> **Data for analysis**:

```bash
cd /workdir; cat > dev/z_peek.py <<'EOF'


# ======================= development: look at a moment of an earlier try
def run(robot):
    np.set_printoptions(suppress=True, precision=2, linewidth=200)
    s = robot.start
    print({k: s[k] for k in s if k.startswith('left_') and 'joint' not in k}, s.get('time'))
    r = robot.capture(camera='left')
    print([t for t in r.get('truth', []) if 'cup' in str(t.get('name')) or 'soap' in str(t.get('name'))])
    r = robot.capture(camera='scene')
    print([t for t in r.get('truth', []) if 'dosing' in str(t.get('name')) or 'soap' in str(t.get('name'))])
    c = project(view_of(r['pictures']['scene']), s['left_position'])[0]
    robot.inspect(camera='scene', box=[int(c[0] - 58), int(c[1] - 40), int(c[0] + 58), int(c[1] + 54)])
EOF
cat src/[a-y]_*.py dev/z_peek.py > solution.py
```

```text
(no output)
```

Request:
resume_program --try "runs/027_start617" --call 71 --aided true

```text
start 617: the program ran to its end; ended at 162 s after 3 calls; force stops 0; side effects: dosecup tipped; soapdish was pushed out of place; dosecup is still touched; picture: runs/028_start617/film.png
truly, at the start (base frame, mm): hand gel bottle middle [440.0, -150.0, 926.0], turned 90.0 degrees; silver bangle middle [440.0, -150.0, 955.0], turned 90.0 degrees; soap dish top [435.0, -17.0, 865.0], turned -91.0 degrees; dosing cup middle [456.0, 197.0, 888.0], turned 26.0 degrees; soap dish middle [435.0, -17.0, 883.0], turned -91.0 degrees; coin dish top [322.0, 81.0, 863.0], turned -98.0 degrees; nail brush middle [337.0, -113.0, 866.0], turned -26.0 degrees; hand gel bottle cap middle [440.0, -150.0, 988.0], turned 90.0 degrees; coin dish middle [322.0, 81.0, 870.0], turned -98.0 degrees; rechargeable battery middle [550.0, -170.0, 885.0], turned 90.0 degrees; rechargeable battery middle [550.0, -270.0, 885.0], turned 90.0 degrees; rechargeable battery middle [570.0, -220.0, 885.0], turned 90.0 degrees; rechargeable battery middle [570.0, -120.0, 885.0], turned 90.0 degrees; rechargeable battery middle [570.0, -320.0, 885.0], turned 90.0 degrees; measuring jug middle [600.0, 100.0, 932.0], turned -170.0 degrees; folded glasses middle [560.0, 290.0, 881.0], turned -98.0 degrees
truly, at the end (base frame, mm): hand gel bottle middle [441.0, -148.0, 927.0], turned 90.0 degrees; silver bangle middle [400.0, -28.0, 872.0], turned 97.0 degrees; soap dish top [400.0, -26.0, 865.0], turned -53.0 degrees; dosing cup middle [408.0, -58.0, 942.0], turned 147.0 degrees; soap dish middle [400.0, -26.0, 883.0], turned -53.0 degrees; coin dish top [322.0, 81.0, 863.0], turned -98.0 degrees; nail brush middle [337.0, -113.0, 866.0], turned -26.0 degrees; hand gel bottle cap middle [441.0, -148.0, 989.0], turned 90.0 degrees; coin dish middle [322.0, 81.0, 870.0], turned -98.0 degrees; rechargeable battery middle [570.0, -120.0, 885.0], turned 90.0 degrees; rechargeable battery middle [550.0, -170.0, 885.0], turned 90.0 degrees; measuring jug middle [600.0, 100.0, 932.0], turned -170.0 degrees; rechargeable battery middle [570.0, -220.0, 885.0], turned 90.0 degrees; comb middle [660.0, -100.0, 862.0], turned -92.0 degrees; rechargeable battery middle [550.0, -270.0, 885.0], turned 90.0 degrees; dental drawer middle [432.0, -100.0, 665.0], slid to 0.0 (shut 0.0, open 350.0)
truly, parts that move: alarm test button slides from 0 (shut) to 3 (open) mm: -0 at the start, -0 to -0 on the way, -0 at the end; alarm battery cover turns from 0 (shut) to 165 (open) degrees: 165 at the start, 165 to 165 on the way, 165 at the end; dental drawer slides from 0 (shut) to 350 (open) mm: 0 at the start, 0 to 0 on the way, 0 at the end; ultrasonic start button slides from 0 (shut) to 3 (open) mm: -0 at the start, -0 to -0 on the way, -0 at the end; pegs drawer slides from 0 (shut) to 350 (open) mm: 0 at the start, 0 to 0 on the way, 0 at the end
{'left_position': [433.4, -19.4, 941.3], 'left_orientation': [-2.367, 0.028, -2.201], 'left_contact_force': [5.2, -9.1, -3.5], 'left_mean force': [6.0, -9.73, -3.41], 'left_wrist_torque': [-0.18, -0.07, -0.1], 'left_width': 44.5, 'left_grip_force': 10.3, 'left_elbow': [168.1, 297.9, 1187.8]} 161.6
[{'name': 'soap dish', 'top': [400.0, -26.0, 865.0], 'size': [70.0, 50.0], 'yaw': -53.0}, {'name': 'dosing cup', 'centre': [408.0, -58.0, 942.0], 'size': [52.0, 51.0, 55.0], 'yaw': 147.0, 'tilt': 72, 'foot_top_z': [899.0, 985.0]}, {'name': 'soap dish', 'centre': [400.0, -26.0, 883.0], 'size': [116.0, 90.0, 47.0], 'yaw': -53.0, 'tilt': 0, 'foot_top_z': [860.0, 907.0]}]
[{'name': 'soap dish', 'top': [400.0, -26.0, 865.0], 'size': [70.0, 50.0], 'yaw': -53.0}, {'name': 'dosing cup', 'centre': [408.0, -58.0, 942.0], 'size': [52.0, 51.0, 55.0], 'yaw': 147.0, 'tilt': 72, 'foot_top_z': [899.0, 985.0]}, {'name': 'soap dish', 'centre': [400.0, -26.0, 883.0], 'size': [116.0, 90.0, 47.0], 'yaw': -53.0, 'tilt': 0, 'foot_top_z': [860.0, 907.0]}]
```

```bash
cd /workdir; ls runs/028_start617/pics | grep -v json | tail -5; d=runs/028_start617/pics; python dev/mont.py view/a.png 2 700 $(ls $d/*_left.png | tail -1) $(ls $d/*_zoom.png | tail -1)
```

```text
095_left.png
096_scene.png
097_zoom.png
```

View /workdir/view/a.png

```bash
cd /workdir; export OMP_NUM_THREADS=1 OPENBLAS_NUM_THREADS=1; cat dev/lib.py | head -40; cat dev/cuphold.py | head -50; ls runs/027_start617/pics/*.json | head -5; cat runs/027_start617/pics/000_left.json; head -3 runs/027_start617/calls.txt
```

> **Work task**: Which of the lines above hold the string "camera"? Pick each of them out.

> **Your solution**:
    r = robot.capture(camera='left')
    r = robot.capture(camera='scene')
    robot.inspect(camera='scene', box=[int(c[0] - 58), int(c[1] - 40), int(c[0] + 58), int(c[1] + 54)])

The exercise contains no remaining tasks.